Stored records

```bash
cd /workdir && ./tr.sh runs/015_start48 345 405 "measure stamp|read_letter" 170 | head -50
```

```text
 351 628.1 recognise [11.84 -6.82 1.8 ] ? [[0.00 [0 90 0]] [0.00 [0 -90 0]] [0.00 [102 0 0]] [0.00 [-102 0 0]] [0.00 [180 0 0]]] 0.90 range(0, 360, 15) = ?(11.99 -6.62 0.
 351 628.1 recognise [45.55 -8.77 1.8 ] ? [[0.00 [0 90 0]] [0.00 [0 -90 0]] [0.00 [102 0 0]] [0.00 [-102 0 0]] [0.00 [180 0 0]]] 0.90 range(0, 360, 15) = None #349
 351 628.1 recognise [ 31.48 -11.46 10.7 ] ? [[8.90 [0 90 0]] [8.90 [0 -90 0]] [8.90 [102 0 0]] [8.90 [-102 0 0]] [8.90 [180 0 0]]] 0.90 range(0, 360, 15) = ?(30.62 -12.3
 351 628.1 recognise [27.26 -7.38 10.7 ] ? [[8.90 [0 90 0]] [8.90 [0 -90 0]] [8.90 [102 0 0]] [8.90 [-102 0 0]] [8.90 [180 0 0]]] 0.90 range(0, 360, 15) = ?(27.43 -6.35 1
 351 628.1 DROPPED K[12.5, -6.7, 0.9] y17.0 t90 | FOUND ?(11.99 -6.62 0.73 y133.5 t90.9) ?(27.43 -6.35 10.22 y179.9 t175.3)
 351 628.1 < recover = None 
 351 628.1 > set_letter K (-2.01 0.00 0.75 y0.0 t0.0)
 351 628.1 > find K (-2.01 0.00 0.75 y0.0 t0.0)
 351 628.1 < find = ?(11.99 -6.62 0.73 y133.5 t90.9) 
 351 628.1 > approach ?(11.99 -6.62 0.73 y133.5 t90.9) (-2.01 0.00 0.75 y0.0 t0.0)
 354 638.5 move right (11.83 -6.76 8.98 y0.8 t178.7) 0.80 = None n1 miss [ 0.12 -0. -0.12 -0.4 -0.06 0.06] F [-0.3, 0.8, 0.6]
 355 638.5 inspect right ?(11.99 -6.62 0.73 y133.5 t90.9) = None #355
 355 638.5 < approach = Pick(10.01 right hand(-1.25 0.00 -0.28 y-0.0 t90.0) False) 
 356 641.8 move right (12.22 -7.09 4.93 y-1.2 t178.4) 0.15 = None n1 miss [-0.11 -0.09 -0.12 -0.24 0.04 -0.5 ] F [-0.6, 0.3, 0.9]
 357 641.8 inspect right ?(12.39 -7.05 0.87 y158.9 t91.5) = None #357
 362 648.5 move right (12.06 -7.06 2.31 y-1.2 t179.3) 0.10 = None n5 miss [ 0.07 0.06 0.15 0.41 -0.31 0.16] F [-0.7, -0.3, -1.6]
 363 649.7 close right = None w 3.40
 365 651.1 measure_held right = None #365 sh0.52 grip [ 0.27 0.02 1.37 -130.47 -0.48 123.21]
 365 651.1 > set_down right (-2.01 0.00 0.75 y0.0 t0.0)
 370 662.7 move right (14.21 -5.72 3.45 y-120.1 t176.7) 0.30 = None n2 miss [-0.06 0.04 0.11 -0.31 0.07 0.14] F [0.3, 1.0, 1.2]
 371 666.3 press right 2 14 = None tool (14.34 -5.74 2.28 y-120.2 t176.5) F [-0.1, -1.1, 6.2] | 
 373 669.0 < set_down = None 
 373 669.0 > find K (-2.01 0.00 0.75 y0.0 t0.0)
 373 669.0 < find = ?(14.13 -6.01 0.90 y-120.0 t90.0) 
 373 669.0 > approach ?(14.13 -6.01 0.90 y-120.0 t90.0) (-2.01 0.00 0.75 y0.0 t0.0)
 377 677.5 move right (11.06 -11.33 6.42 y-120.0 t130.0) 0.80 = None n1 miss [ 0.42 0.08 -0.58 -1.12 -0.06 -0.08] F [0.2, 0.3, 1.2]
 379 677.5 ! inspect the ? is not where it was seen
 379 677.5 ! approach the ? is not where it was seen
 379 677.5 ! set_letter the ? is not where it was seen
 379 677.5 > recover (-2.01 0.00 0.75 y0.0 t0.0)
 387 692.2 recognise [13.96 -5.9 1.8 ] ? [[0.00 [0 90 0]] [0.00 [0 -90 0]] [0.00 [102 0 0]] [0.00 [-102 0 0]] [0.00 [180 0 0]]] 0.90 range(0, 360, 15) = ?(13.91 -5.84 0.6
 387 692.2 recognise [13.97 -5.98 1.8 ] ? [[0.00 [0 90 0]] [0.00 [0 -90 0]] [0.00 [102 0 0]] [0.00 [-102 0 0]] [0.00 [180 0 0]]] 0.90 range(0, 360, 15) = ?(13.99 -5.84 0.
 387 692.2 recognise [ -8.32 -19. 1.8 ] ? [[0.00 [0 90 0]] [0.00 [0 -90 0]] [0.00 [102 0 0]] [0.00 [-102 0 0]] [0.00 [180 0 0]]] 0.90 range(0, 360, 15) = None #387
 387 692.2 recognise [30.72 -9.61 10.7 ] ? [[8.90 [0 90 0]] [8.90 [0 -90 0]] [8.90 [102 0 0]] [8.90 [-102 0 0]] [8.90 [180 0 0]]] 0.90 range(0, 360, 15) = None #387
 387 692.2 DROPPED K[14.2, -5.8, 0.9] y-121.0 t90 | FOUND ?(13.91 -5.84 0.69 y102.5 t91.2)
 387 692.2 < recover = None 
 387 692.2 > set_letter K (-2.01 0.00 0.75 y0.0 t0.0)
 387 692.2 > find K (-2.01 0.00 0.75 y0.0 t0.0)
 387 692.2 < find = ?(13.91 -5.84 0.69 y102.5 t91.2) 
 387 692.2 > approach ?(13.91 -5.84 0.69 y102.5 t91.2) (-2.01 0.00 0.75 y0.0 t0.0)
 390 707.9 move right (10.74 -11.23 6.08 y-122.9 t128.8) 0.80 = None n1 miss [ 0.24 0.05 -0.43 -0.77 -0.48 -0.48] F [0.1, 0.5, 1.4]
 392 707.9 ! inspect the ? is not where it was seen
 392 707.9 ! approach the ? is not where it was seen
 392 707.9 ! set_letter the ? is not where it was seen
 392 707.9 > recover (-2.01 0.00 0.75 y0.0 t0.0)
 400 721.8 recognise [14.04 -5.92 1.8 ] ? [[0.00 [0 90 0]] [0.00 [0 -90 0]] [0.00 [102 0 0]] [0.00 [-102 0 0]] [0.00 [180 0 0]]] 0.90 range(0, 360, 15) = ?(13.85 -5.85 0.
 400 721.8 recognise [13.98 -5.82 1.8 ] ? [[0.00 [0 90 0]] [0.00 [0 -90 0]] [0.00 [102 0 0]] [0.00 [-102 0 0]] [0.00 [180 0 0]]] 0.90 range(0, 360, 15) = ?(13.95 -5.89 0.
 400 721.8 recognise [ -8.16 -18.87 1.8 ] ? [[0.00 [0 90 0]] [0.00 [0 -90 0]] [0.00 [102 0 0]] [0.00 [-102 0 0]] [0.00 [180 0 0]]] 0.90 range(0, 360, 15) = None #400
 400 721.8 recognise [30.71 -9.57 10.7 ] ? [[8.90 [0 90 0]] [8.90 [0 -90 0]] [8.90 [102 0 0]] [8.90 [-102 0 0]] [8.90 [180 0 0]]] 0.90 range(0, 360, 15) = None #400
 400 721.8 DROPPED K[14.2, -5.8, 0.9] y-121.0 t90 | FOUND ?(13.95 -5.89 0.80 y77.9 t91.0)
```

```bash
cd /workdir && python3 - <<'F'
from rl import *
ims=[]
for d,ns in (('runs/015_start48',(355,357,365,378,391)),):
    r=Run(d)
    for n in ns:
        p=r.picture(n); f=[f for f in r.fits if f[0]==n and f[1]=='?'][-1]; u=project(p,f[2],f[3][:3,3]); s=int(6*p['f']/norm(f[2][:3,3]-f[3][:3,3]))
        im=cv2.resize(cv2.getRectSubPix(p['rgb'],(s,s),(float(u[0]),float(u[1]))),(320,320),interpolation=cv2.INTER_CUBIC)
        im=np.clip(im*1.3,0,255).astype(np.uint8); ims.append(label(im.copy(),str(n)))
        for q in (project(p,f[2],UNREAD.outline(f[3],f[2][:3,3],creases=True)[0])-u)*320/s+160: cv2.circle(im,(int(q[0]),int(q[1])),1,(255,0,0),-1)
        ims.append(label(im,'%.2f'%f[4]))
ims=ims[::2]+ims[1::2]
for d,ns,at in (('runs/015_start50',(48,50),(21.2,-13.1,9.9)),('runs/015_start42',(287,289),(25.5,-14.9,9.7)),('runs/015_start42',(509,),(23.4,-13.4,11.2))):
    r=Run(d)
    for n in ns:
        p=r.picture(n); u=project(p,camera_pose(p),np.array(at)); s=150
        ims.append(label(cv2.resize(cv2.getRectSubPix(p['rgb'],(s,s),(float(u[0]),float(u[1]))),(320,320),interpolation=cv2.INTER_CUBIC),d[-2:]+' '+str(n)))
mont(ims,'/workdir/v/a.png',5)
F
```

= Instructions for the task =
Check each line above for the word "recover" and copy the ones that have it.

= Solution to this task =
 351 628.1 < recover = None 
 379 677.5 > recover (-2.01 0.00 0.75 y0.0 t0.0)
 387 692.2 < recover = None 
 392 707.9 > recover (-2.01 0.00 0.75 y0.0 t0.0)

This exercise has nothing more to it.